Une conga de voitures à cheval parcourant les rues de Bayamo est devenue cette semaine une image virale après avoir été capturée par la page Facebook El Quijote Bayamés, dont l'auteur a résumé la scène par une question qui en dit long : "Ici, nous ne savons même pas ce qu'est un anniversaire, on ne sait pas, des gens qui fuient les coupures de courant, n'ont rien à faire."
La vidéo de seulement 23 secondes a accumulé plus de 75 000 vues et près de 2 000 réactions sur Facebook, et les commentaires des abonnés ont complété le portrait d'une ville qui célèbre le jour car la nuit, il n'y a pas de lumière.
"C'est joli de voir les gens de mon Bayamo contents. Mais c'est comme tu dis, fuyant le black-out. Quand la nuit arrive, la fête est finie et il faut tuer des moustiques", a écrit un utilisateur.
Un autre fut plus direct : "Avec un bon coup de noir mais de la conga et de la rumba, à profiter."

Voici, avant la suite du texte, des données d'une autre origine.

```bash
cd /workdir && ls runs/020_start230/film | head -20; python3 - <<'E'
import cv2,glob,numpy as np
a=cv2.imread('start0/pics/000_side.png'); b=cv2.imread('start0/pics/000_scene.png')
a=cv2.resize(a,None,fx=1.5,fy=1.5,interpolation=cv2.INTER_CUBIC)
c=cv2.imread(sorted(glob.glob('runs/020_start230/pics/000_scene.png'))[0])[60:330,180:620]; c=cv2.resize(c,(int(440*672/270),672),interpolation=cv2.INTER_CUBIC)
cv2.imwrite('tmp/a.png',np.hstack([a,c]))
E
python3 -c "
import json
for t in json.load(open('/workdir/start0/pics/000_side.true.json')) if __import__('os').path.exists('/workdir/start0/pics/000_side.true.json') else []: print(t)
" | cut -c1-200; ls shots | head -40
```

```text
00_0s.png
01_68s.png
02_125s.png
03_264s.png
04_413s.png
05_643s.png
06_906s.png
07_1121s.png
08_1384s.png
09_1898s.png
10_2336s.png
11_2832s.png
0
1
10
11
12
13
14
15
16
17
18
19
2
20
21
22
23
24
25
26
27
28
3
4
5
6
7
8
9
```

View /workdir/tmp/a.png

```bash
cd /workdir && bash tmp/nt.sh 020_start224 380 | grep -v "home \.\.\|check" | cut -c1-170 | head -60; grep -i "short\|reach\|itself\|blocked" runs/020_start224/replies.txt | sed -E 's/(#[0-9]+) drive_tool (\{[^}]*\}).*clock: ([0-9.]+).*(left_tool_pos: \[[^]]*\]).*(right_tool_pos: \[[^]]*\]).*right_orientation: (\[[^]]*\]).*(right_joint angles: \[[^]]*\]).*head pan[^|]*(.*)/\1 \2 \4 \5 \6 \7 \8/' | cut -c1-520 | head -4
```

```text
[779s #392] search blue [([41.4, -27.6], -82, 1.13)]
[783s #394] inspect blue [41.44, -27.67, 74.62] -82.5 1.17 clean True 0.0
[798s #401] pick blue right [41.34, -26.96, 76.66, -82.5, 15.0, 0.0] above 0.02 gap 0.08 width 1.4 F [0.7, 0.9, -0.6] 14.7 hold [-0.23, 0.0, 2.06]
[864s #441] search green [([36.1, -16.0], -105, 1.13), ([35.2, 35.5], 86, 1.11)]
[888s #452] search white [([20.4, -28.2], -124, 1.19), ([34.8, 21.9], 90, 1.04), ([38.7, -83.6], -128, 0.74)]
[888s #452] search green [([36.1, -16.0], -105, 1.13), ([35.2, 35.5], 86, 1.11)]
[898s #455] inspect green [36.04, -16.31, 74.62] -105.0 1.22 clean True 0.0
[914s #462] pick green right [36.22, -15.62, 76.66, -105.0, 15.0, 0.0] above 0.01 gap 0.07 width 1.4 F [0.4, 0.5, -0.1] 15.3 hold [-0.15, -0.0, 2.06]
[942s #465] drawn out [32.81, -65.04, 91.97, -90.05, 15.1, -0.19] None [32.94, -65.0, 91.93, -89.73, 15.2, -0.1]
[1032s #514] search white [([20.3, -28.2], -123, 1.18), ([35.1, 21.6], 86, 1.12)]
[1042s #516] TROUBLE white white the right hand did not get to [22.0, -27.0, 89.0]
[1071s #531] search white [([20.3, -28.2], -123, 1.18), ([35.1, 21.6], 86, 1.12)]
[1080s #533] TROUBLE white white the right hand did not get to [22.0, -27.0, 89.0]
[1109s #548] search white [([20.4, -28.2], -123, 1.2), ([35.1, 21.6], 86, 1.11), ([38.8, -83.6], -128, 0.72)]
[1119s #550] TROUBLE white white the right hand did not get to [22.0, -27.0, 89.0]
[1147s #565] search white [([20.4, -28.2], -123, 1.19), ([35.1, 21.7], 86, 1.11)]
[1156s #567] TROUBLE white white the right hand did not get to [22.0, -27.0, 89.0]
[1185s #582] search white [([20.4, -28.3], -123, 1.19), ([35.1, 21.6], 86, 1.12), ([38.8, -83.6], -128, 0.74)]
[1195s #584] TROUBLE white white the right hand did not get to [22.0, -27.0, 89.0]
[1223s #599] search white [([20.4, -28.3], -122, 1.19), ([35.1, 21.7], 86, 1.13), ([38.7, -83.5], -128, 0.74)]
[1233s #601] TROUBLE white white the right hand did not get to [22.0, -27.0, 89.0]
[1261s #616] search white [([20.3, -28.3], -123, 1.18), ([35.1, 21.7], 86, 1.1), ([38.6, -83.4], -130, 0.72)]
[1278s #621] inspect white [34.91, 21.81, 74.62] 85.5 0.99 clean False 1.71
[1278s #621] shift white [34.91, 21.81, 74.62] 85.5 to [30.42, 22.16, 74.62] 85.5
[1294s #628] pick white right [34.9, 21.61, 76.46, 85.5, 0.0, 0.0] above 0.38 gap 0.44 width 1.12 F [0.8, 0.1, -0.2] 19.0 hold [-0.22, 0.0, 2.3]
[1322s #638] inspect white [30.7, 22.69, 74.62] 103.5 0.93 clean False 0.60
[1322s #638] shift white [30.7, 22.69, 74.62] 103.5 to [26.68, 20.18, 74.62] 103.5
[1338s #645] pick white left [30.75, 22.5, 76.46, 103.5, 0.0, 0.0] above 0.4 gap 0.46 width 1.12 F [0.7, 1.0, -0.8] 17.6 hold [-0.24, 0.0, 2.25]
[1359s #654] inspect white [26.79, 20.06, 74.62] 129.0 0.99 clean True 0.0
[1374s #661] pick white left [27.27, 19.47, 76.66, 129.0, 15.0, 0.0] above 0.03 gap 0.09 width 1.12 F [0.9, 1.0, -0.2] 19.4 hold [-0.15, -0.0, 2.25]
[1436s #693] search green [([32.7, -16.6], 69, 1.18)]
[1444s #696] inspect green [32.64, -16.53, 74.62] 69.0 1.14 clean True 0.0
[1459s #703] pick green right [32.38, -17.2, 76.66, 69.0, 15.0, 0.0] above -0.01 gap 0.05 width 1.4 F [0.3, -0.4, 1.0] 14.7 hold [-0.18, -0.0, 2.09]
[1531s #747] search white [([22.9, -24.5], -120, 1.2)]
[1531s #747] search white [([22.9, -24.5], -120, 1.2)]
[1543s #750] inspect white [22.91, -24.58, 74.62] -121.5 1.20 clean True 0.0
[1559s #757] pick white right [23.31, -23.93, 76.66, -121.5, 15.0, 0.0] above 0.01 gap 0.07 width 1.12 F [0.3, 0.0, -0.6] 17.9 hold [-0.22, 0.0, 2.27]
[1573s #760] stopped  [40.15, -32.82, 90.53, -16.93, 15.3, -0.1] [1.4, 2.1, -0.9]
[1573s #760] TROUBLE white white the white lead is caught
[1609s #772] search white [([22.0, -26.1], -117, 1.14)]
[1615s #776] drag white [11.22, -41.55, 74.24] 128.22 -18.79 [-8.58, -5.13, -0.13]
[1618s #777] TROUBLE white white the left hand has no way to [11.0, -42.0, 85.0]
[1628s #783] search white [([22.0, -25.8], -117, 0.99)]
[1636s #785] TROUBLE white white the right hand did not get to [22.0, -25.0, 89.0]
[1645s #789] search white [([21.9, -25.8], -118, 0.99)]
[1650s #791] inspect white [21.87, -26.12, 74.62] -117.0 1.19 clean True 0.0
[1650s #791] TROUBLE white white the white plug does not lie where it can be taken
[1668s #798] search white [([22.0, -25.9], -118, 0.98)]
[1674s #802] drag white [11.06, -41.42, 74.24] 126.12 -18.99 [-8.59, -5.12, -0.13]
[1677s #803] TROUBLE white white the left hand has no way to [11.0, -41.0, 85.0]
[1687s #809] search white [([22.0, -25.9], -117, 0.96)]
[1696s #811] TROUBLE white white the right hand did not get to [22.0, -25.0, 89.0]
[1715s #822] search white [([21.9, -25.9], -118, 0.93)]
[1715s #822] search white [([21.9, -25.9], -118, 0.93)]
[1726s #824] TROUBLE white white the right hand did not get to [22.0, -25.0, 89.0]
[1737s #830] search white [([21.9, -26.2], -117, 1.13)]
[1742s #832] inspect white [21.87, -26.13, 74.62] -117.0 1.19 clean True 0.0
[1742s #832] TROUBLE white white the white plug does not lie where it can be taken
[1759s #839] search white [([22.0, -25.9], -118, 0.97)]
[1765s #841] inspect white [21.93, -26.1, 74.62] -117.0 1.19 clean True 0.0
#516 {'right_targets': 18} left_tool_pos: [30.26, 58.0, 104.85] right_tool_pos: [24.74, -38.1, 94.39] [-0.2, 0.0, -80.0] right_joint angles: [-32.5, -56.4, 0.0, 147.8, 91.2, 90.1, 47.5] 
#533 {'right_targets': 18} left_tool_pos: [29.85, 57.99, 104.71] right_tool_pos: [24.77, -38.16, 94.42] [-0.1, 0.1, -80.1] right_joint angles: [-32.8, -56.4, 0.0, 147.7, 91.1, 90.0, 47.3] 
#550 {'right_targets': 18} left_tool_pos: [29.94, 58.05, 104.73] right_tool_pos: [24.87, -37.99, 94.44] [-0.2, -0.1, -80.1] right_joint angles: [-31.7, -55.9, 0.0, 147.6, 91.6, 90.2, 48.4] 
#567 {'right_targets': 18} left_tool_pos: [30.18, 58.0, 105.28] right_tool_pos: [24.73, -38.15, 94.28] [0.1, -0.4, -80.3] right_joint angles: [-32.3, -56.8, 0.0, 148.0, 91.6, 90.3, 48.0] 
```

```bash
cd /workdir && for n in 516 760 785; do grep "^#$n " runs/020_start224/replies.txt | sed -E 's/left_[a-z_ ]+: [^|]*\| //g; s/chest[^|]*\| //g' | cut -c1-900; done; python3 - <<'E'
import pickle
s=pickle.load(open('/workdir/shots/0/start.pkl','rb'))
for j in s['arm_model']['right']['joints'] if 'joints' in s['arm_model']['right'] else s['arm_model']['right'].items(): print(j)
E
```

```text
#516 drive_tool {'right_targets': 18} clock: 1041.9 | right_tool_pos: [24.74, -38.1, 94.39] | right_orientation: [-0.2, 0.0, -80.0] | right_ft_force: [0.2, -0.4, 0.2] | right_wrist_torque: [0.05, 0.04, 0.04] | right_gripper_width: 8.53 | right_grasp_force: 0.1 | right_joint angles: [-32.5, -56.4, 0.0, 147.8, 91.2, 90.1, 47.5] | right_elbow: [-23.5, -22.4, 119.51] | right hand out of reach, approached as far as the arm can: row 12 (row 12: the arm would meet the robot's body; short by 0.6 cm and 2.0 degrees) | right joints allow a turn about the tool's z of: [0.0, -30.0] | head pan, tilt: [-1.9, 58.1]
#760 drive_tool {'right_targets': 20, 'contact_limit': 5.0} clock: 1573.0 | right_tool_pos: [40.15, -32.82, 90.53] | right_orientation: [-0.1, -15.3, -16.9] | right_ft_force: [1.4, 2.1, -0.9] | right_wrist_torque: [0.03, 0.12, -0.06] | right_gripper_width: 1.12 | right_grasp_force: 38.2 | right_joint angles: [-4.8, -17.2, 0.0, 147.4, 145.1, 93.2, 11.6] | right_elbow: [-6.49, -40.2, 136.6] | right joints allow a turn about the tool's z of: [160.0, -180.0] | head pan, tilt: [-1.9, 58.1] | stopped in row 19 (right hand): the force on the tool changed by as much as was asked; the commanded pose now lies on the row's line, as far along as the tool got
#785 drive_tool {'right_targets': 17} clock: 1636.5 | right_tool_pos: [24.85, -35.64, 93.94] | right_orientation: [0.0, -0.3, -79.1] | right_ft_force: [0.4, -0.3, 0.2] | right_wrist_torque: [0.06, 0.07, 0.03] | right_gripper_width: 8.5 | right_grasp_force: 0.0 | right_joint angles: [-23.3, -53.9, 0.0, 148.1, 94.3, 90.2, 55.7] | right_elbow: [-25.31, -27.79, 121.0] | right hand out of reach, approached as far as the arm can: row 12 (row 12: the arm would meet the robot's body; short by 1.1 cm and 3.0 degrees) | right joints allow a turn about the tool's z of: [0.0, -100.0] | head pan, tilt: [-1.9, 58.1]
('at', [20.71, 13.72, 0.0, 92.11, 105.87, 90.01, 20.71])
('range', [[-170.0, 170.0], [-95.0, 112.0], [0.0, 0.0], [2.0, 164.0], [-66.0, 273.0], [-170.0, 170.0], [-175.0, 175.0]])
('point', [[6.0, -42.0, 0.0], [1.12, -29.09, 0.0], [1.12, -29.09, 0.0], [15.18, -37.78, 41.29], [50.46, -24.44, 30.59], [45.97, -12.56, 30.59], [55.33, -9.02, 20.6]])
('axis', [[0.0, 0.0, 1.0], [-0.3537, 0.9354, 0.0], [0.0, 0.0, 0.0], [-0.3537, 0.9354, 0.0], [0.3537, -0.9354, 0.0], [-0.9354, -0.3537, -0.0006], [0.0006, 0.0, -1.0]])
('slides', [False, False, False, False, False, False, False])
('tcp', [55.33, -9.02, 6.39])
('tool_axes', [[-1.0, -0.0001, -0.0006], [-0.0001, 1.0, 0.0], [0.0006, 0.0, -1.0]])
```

Certains citoyens lisent la conga avec plus de lucidité que n'importe quel fonctionnaire. "C'est pour des choses comme ça que Granma est si mal en point", a écrit un commentateur.
"Malgré deux jours sans électricité, avec des choses comme ça, les gens sont heureux, et le gouvernement là-bas le sait. De temps en temps, il leur vend de l'eau, de la musique à la gomme, et avec ça, il contrôle Granma", a écrit un autre internaute sur les réseaux sociaux.
Un autre utilisateur a été encore plus précis sur le fond du problème : "Ils fuient le black-out, car c'est justement quand ils devraient sortir et ne pas Conguer que nous subissons plus de quarante heures de coupure de courant et d'autres adversités."
La paradoxe capturée dans la vidéo est également un avertissement. "Ainsi, nous vivons comme des fous", a résumé un commentateur.
Et un autre, avec un humour amer, a décrété que les bayamésiens "sont en train d'atteindre l'âge de pierre", à quoi l'auteur lui-même de la vidéo a répondu : "Il en faut pour sortir chasser les mammouths".
Le décor est accablant. Le 10 juin, l'Entreprise Électrique de Granma a signalé que le circuit 4117, qui alimente des zones telles que San Francisco, Calicito et Campechuela, avait dépassé les 45 heures consécutives sans service.
D'autres circuits de la province accumulaient entre 43 et 44 heures sans électricité ce même jour.
Le 11 juin, des territoires comme Jiguaní, Media Luna, Yara et Las Novillas frôlaient les 48-49 heures sans électricité.
La réponse du régime face au mécontentement suit un schéma connu. Le 5 juin, des autorités à Bayamo ont mobilisé des membres de l'Association des Combattants de la Révolution Cubaine pour "expliquer" les causes des coupures de courant quartier par quartier, dans le cadre du mouvement Quartier pour la Patrie.
Peu après, la première secrétaire du Parti Communiste à Granma a présenté comme "humanisme" l'image de voisins cuisinant dans la rue face aux coupures.
En août 2025, le gouvernement a organisé des fêtes populaires du 7 au 10 de ce mois malgré la crise énergétique et alimentaire.
En mai 2025, Bayamo a été le théâtre de manifestations avec des cris de "¡corriente!" et "¡comida!", des habitants bloquant un pont et des rassemblements dans plusieurs quartiers.